In today's world, some would probably just say "not woke." In a film that frequently runs around its obvious politics, the way Powell's casting taps on the fourth wall is particularly interesting. His starring role in the film is reflective of his Hollywood ascension and noncontroversial mass appeal — the same sort of appeal that Killian sees in Ben. And while the politics of this meta-casting are different, it harkens back to a similar aspect of Arnold Schwarzenegger's "Running Man."

The original Running Man had similar meta casting

The 1987 version of "The Running Man" is very different from both Edgar Wright's film and Stephen King's novel (as Wright set out to make a much more faithful adaptation).

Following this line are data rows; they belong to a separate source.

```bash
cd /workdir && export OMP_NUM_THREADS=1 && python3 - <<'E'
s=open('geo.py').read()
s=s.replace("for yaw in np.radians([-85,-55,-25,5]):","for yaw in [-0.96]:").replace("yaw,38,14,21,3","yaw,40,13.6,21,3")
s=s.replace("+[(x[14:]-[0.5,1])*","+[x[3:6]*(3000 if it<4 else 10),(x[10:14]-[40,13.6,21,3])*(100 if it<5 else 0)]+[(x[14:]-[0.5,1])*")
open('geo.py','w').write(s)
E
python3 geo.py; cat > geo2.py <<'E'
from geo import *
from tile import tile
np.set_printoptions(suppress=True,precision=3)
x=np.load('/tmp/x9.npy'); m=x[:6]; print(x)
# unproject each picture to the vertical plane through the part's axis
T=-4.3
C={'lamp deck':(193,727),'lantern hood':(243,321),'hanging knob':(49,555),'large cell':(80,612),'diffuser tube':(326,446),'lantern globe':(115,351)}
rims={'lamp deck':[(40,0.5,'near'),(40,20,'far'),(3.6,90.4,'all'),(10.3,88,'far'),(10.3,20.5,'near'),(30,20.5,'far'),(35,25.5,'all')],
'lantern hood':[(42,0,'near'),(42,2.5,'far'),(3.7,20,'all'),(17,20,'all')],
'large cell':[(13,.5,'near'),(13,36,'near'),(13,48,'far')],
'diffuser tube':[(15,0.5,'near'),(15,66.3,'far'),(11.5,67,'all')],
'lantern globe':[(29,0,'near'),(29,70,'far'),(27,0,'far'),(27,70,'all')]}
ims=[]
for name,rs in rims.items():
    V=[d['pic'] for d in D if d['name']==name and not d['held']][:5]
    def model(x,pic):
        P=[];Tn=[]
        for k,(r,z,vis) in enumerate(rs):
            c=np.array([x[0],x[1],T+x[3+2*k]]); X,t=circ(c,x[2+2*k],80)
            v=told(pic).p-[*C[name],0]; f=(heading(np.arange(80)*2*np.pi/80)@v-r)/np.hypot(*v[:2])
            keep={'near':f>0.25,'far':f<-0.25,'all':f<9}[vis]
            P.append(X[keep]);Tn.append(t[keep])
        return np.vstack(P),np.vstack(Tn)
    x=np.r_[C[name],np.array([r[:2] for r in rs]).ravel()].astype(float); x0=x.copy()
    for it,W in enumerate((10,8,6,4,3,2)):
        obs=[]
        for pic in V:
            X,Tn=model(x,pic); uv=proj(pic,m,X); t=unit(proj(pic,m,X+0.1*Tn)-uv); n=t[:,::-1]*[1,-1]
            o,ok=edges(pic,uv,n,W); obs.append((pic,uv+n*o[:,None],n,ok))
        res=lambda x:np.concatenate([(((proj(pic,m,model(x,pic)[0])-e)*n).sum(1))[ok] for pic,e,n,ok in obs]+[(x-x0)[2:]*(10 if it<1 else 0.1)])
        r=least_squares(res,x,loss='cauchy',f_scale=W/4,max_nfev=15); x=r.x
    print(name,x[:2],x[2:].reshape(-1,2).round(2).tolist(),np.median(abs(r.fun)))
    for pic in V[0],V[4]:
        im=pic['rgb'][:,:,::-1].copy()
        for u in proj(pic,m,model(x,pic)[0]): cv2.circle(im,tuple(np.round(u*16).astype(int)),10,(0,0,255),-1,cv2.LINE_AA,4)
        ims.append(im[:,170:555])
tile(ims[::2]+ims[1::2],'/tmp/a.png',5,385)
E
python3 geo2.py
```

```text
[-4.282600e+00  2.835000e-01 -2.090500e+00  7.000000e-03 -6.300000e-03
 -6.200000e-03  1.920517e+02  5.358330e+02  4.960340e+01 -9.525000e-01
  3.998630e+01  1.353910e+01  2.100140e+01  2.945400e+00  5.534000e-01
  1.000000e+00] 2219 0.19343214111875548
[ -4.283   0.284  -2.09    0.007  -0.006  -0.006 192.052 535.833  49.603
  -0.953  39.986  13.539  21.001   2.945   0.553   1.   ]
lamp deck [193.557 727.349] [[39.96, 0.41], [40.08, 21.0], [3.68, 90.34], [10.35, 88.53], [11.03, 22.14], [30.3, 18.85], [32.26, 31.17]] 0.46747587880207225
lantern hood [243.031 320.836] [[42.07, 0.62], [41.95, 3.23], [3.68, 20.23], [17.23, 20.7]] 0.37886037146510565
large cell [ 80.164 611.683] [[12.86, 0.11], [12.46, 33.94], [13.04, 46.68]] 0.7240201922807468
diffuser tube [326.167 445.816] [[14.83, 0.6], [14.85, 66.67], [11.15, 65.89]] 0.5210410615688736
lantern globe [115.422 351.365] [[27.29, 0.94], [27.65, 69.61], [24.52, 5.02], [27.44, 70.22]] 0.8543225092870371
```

America is more of a paramilitary dictatorship than a technofascist capitalism; the game itself takes place in an enclosed arena, rather than the "real world," and Schwarzenegger's character is a former cop framed for murdering civilians when he refused orders to do so, rather than a regular citizen from the slums.

That last bit ends up being relevant, as Richard Dawson's Damon Killian (the original film's version of Dan Killian and Bobby T. wrapped into one) picks Ben personally after seeing him on the news. He has multiple lines referencing Ben's incredible physique, how he's made for television, and how his biceps alone will bump their ratings — references that are as much about Schwarzenegger himself as they are about his character. Both films know well what their respective audiences are looking for, and they deliver it knowingly, just as their in-universe media empires do.

The Running Man and the everyman

Schwarzenegger was the star of his day — a larger-than-life figure in an era when bodybuilding and professional wrestling had a chokehold on Hollywood masculinity. Powell is a much better fit for 2025. Though he's jacked beyond measure here, his character retains a kind of everyman relatability. Or at least, that's certainly the goal.

At the end of "The Running Man," Ben survives a daring escape from the Network jet he hijacks, but he doesn't proclaim his survival for the world to hear. That's probably because he wants safety and anonymity for his wife and daughter, but the film doesn't let Ben tell us for himself. He participates in an armed insurrection in the final scene, but as a masked militant, blending in with the others around him. This is very different from the similar scene at the end of 1987's "The Running Man," where Schwarzenegger's Ben leads the attack personally, providing leadership to a group of inexperienced "kids."

Is this a clever commentary about how, for us "everymen," it's communal effort, not individual heroism, that will ultimately triumph? Sadly, I think I'm stretching too far to get there. Edgar Wright's film doesn't linger on its politics, and it seems almost afraid of engaging with Ben's final form as a full-blown revolutionary. But hey, maybe that's just part of the meta-narrative. Neither Glen Powell nor Ben Richards can afford to be too controversial, after all.